Laki-laki warga Desa Parumaan ini menolak mengikuti swab. Padahal dia adalah salah satu orang yang diketahui pernah kontak erat dengan seorang warga yang sebelumnya sudah divonis terpapar virus corona.
Petugas kesehatan Satgas Covid Sikka sebanyak 7 orang mendatangi Parumaan pada Sabtu (30/5) pagi. Mereka tidak didampingi aparat keamanan.
ADVERTISEMENT
SCROLL TO RESUME CONTENT
Ketidakhadiran aparat keamanan karena atas permintaan warga di sana. Waktu itu mereka berjanji bersedia menjalani rapid test dan swab jika petugas kesehatan tidak didampingi aparat keamanan.
Petugas kesehatan yang sudah berada di Parumaan harus menunggu 2 jam lamanya untuk negosiasi kembali. Ternyata 7 orang yang rencananya rapid test dan swab mangkir dari kesepakatan. Mereka justeru menolak rapid test dan swab.
Bahkan salah seorang warga dengan cara kasar mengangkat parang dan mengancam petugas kesehatan. Karena terancam dan merasa tidak nyaman, akhirnya petugas kesehatan memutuskan pulang ke Maumere.
Ini adalah bentuk penolakan warga Parumaan yang ketiga kalinya. Mereka menolak dengan alasan kuatir ditempatkan di lokasi karantina terpusat di Maumere.
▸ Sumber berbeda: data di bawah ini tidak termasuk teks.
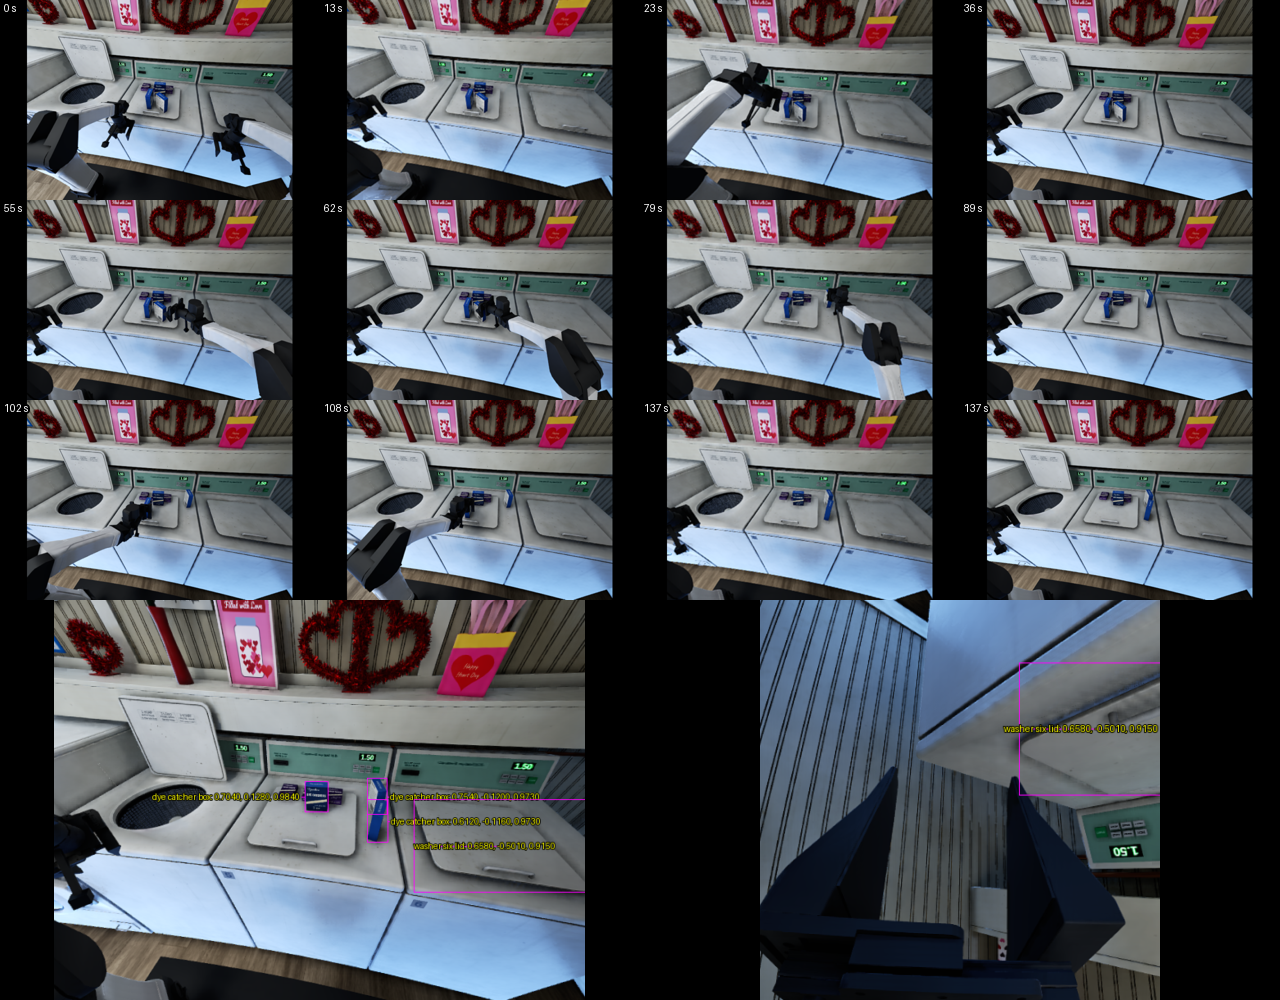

Jurubicara Satgas Covid Sikka Petrus Herlemus yang dikonfirmasi, membenarkan peristiwa pengancaman petugas kesehatan oleh warga Parumaan.
Dia mengaku kecewa sekali dengan sikap warga yang menolak rapid test dan swab, bahkan sampai mengancam petugas kesehatan.
Rencananya, Minggu (31/5), Satgas Covid Sikka kembali turun ke Parumaan, lengkap dengan aparat keamanan. Jika ada warga yang masih menolak rapid test dan swab, maka pihaknya akan langsung menjemput paksa ke Maumere.*** (eny)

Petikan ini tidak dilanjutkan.